5 Easy Ways to Sit Less
Assuming you can’t quit your desk job, here are Dr. Roizen’s favorite ways to move more:
1. Buy a treadmill desk. Even while being interviewed for this article, Dr. Roizen was walking — right in his office. In fact, whenever he’s at his desk, he’s walking, thanks to a TrekDesk, which fits over a regular treadmill. He can read while striding at 1.9 miles per hour and type while clocking 1.8 miles per hour, with the treadmill set at 2 degrees of elevation. How hard is it to walk and type? “It’s pretty easy, you learn how,” says Dr. Roizen.
Other styles of desk, such as models made by Steelcase, have the treadmill built right in, though these cost considerably more and don’t allow you to change the incline of the treadmill.
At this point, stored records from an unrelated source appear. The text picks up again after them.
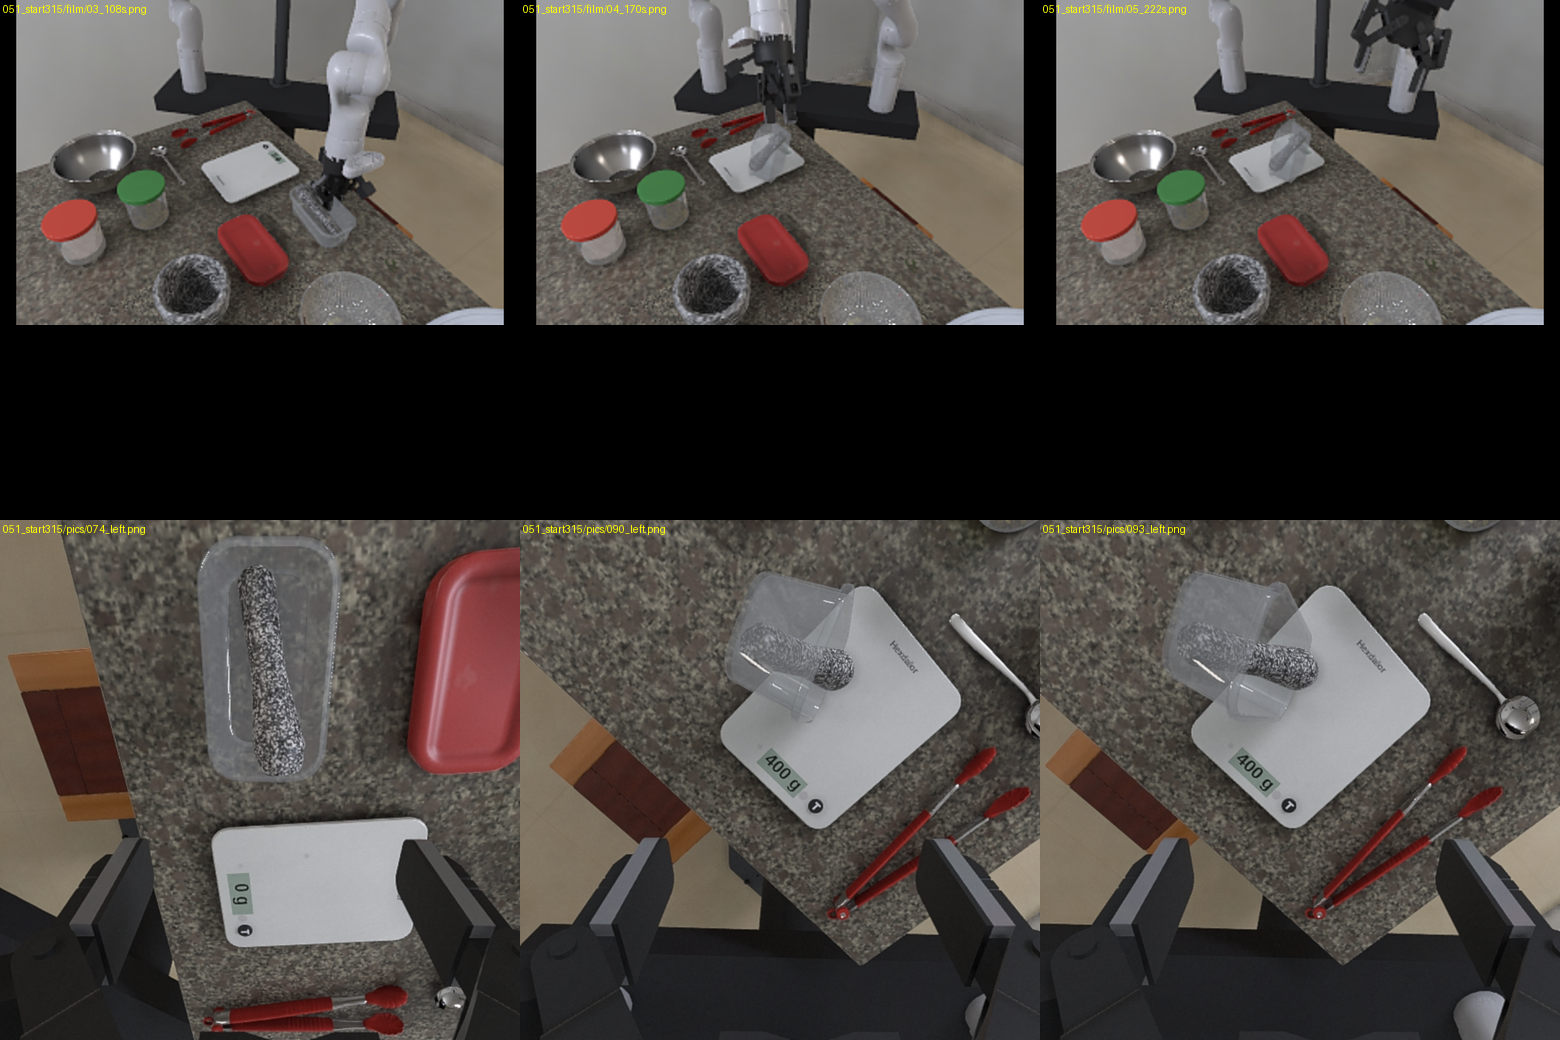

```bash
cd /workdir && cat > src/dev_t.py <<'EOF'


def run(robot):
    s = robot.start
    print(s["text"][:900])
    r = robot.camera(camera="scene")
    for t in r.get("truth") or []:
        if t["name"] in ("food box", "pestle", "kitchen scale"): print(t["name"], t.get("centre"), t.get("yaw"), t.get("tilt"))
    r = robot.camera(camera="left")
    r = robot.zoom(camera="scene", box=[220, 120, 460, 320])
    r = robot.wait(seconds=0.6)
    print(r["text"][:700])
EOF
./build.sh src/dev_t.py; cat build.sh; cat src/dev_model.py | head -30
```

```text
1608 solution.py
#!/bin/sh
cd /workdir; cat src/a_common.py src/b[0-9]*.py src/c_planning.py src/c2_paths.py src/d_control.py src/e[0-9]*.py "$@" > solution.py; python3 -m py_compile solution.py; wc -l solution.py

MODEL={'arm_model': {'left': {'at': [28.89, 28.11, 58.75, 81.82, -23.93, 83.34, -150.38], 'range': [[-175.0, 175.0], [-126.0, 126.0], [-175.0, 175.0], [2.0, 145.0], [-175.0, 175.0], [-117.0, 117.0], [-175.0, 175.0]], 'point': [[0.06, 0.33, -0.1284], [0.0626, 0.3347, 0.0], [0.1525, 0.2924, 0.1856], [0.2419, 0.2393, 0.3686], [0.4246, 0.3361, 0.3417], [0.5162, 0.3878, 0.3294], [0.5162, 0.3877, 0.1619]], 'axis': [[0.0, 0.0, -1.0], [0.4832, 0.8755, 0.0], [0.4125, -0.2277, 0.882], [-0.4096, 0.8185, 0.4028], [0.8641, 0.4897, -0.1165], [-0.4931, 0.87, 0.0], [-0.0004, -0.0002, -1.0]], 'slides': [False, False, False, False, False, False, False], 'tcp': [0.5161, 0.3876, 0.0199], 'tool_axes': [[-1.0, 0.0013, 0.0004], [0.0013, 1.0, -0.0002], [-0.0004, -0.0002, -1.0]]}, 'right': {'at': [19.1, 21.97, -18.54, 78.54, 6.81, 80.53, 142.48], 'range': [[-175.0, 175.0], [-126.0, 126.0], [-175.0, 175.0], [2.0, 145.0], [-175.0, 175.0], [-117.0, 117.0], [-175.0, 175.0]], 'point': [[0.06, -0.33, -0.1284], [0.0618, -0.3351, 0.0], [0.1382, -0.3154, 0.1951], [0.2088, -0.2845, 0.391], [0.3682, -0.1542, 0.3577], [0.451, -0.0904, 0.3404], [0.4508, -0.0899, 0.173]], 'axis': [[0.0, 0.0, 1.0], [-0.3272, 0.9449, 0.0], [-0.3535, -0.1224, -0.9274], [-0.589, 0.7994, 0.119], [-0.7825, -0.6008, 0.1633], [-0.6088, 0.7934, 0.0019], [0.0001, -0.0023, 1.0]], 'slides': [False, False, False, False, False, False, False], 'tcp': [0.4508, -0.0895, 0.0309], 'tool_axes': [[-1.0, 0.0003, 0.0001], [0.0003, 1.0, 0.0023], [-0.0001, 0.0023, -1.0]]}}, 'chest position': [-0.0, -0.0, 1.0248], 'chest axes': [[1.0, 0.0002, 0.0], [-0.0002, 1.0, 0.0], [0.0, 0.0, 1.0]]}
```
Don’t want to walk while you work? A standing desk is another option. A variety of companies make desks that are easily adjustable, allowing you to alternate between sitting and standing.
2. Force yourself to take breaks. Get up from your desk and walk at least every two hours. “Even if you don’t have to go to the bathroom, go,” says Dr. Roizen.
3. Hold walking meetings. If you’re meeting one-on-one, stroll while you talk.
4. Walk after each meal. “When you first get home or right after dinner, or both, take a walk with your kids and ask them about the day’s events as you walk. If they’re too hungry, eat first and take a walk immediately after dinner. This was called an evening constitutional in the old days,” says Dr. Roizen. Eating out? “Rather than go to the valet, walk a couple of blocks to your car.”
5. Use phone time as exercise time. “Anytime I’m going to talk on the cell phone I walk and talk,” says Dr. Roizen. (When does he actually sit? Nobody knows.)